I haven't always liked the books that we've read, but the process is still so very worth it. I did *love* Carol Goodman's The Night Villa, and in fact have read some of her other books as a result and enjoyed those too. On the other hand, I did not particularly enjoy The Princess Bride, or Margaret Atwood's Moral Disorder (which I didn't even blog about, a bad sign right there). But what I truly appreciate is that I'm finding authors that I wouldn't have tried on my own, and for a bookworm on a budget, this is totally awesome. If I can find additional popular authors, I can check the books out from the public library, and my book budget is suddenly $0. That's right, 99% of what I read now is totally free. The hearts of all my bookworm readers soar in delight.

Our book club tends to vary the selections each month so that we read books in all sorts of different genres. This month it's urban fantasy. Ok. I read Catholic fiction and non-fiction, spiritual memoirs, romantic fiction, and Amish fiction. That's pretty much it right there. I like feel good stuff. Urban fantasy is totally out of my realm, but I was excited to give it a try since it's SO completely different from what I favor.

Well. I was *extremely* pleasantly surprised. We read Charles de Lint's The Blue Girl, and let me tell you, this is a GOOD book. It's geared toward a young adult audience, but it's one of those books that is so well written that adults can enjoy it quite easily. The only caveat I have is that if you are a person that does not enjoy fantasy from a non-Christian perspective this is not necessarily for you. It's fiction, so that doesn't bother me at all, but just throwing that out there.

So, the plot. We have a very engaging main character cutely named Imogene. (Conversation between and Mike in bed as we read: "If we had a girl...What do you think of the name Imogene?" An arched eyebrow ensued). She comes from a divorced family and her parents are both a bit flower child flaky. She had gotten involved in a rough crowd in her previous school, and since she moved with her mom and brother, she's trying to not attract the wrong element. She befriends a girl named Maxine that she sees as a bit of a loner so that she does not have to socialize with too many people. Their mutual desire to "not fit in" yet remain under the radar of the "beautiful people in-crowd" makes for an interesting backstory.

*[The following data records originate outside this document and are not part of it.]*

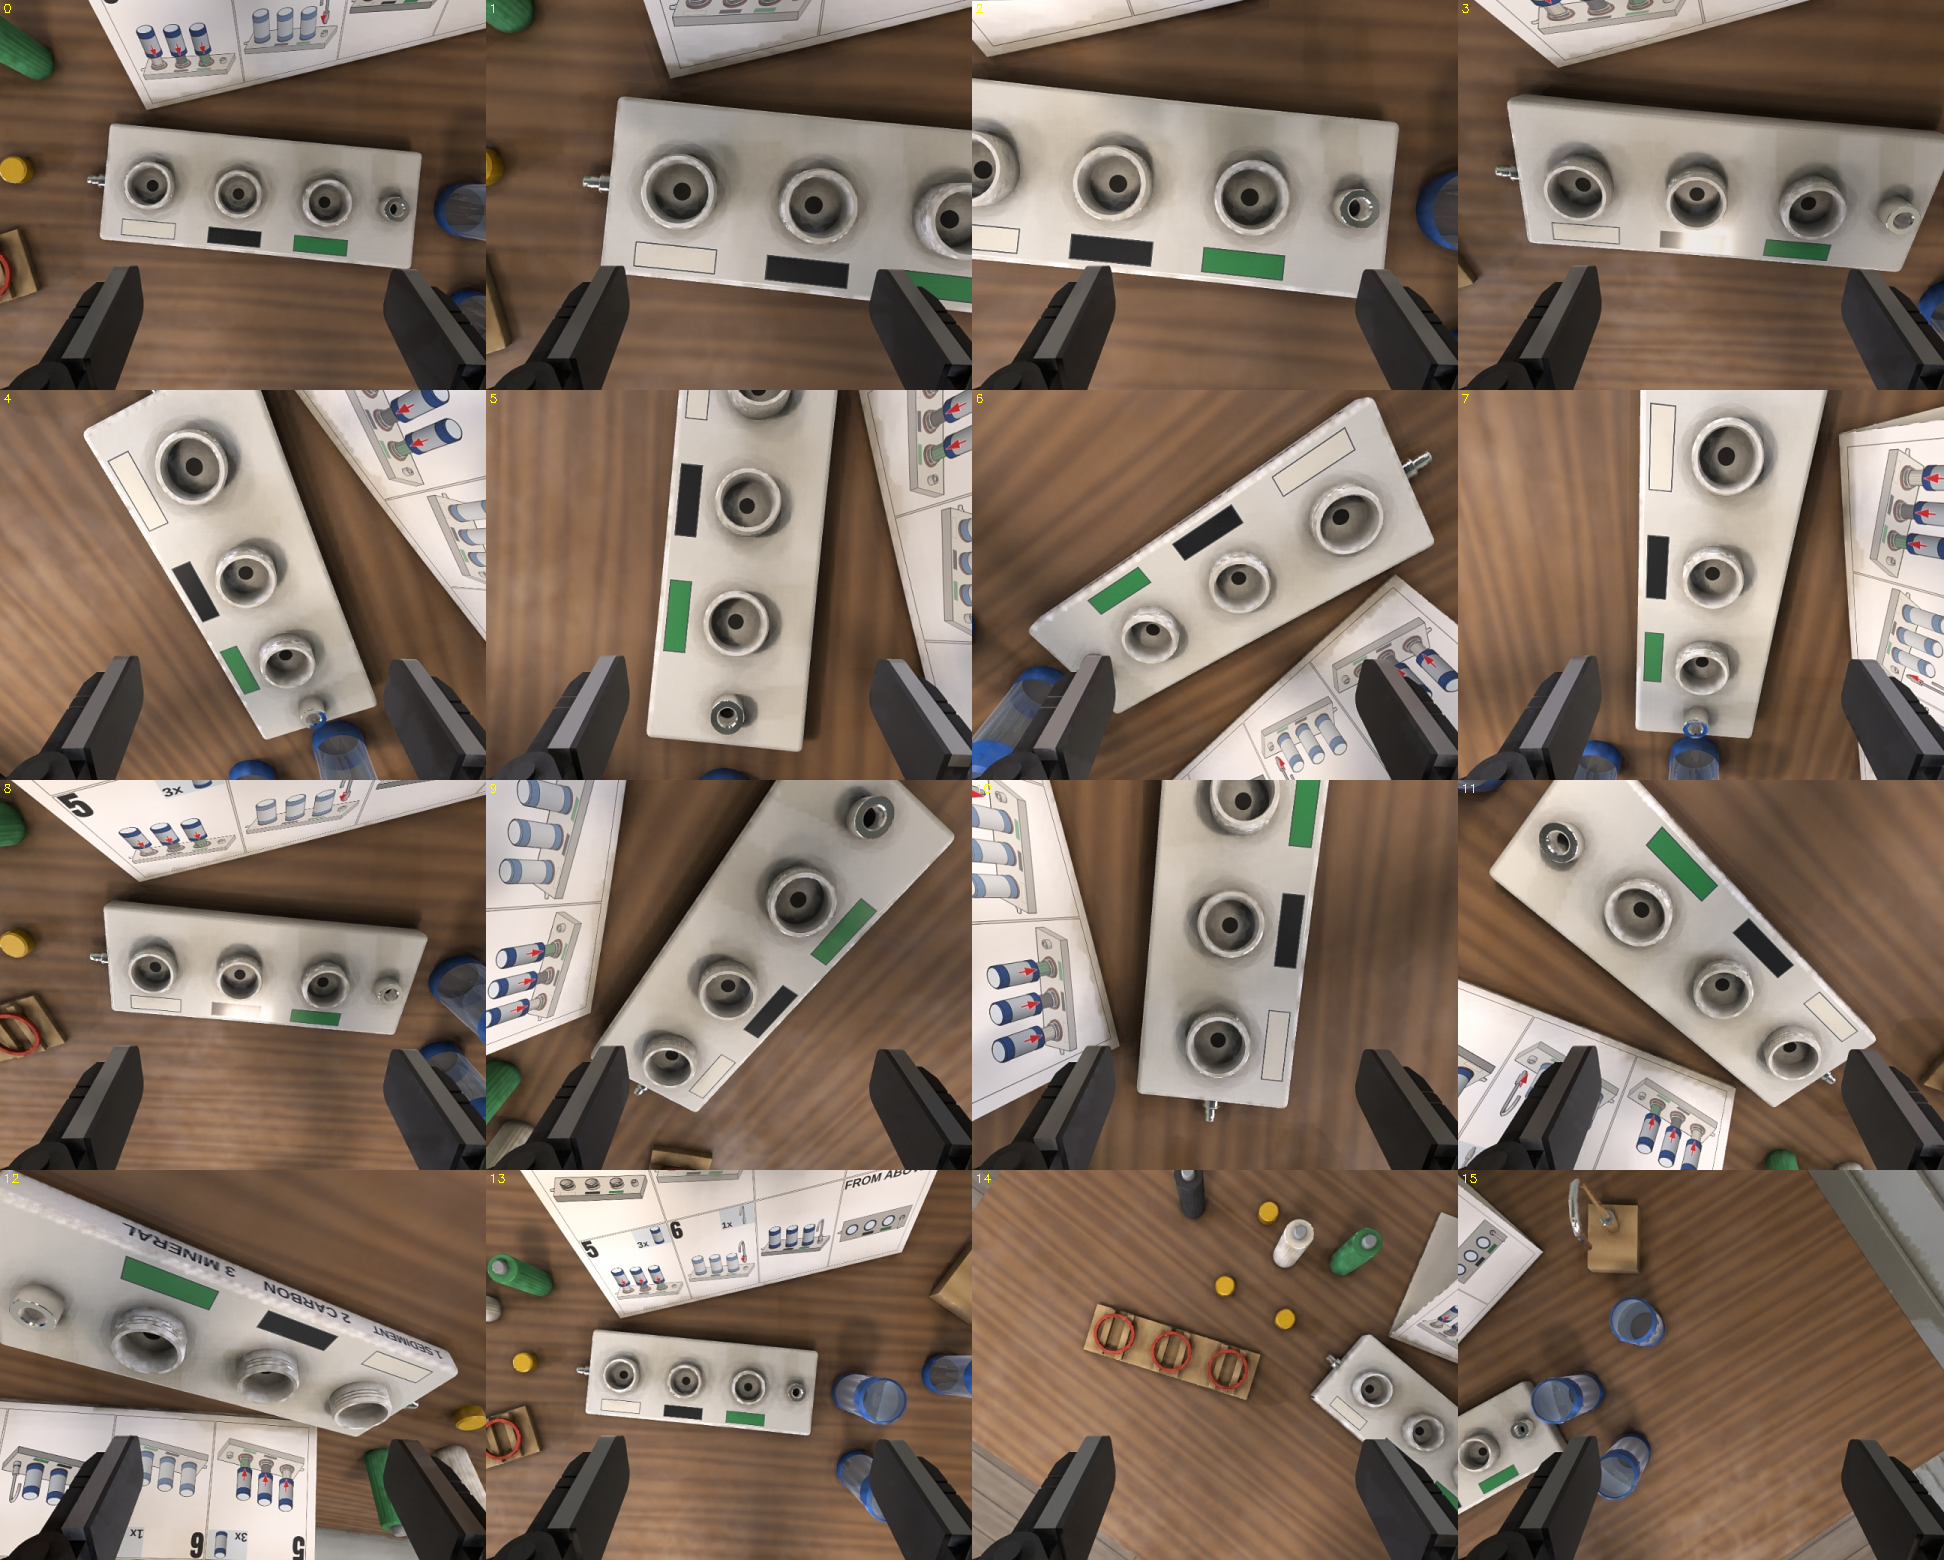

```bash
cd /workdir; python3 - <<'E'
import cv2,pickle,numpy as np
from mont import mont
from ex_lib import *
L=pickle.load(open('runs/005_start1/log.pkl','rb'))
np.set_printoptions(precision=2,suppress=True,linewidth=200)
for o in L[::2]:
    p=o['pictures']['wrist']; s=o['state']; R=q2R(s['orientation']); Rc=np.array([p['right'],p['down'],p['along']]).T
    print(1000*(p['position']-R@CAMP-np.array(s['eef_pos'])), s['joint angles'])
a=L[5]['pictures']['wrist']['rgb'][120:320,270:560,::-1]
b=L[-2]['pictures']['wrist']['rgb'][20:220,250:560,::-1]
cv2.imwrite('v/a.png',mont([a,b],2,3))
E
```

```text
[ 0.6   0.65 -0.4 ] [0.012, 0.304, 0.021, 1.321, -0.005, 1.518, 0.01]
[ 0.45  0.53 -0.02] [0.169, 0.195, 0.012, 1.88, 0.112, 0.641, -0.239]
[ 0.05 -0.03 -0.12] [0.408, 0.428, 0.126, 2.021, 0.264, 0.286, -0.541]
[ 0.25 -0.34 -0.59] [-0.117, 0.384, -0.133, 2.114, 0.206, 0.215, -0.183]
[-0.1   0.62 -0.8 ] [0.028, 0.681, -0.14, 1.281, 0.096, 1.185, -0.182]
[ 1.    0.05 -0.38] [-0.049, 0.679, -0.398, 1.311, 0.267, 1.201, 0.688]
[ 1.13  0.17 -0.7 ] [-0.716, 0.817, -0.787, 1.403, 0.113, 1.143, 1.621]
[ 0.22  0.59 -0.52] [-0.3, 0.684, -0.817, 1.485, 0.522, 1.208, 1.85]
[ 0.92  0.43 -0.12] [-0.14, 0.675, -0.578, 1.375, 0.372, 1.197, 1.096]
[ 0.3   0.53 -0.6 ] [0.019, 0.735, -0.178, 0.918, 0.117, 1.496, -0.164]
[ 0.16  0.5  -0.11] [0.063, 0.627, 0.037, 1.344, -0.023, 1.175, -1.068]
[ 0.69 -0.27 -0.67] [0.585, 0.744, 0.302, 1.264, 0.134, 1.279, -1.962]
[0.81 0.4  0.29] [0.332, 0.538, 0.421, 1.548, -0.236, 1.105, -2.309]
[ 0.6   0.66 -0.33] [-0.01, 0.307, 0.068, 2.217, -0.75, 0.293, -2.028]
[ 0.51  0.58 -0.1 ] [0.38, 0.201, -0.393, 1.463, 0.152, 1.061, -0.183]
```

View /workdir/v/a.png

As our story unfolds, we find that Imogene's new school has a resident ghost, Adrian, that she and Maxine can see. Adrian develops a large crush on Imogene and introduces her to another supernatural crowd, the fairies. These fairies, however, are not all cuteness and light. They have a distinctive mean streak, and cause Imogene to come under scrutiny from an evil element that lurks in the shadows. These dark evil guys apparently eat your soul and cause you to simply cease existing - no hope of an afterlife for their poor victims. We find out a bit more about Adrian, as well as about a good creature that Imogene always thought was her childhood 'imaginary friend' but that has manifested physically to come to her aid.

This book did actually touch on spiritual themes a bit. Angels appear in the book, and although the author puts an interesting spin on them, they decidedly are trying to assist Adrian to move on to a better place than skulking around the high school all the time. Also, the soul is a central theme. Imogene and Maxine, non-religious characters, both come to realize that people do have souls and can lose them. Also, they find out a few strategies to ward off the mean fairies that bring in Catholic elements - the use of a crucifix, for instance.

One thing I really liked about this book is that the author really brought in a positive message - Imogene and Maxine both mature in this book, and both come to appreciate their parents in a new light after understanding their motives a bit more. Both also come to make decisions that are based on sacrificing their own health and happiness for the good of another that they love.

I don't usually read fantasy, but I *really* liked this book. Check it out at your local public library. Apparently this author writes a whole series of books that take place in this same town that Imogene moves to. I may read another!

1 comment:

  1. I'm trying to be better about keeping up with my feed reader (and actually commenting on posts).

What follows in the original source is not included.